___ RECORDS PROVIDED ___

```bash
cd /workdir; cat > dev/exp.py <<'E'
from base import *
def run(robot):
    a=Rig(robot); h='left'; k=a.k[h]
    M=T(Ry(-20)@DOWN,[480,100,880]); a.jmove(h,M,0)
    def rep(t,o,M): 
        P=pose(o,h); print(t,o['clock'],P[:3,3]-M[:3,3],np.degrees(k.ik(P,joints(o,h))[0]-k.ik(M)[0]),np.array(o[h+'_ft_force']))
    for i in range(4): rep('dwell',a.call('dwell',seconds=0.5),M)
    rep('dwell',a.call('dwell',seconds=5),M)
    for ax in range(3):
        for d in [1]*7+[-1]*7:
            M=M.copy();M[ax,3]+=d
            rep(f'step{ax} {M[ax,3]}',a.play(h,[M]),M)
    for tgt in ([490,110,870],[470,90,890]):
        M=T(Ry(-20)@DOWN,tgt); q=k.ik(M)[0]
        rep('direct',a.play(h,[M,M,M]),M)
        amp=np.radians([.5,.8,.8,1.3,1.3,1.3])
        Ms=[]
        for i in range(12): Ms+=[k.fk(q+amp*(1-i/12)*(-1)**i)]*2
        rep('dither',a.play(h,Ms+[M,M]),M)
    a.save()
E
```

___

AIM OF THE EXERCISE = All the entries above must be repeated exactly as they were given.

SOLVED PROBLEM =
```bash
cd /workdir; cat > dev/exp.py <<'E'
from base import *
def run(robot):
    a=Rig(robot); h='left'; k=a.k[h]
    M=T(Ry(-20)@DOWN,[480,100,880]); a.jmove(h,M,0)
    def rep(t,o,M): 
        P=pose(o,h); print(t,o['clock'],P[:3,3]-M[:3,3],np.degrees(k.ik(P,joints(o,h))[0]-k.ik(M)[0]),np.array(o[h+'_ft_force']))
    for i in range(4): rep('dwell',a.call('dwell',seconds=0.5),M)
    rep('dwell',a.call('dwell',seconds=5),M)
    for ax in range(3):
        for d in [1]*7+[-1]*7:
            M=M.copy();M[ax,3]+=d
            rep(f'step{ax} {M[ax,3]}',a.play(h,[M]),M)
    for tgt in ([490,110,870],[470,90,890]):
        M=T(Ry(-20)@DOWN,tgt); q=k.ik(M)[0]
        rep('direct',a.play(h,[M,M,M]),M)
        amp=np.radians([.5,.8,.8,1.3,1.3,1.3])
        Ms=[]
        for i in range(12): Ms+=[k.fk(q+amp*(1-i/12)*(-1)**i)]*2
        rep('dither',a.play(h,Ms+[M,M]),M)
    a.save()
E
```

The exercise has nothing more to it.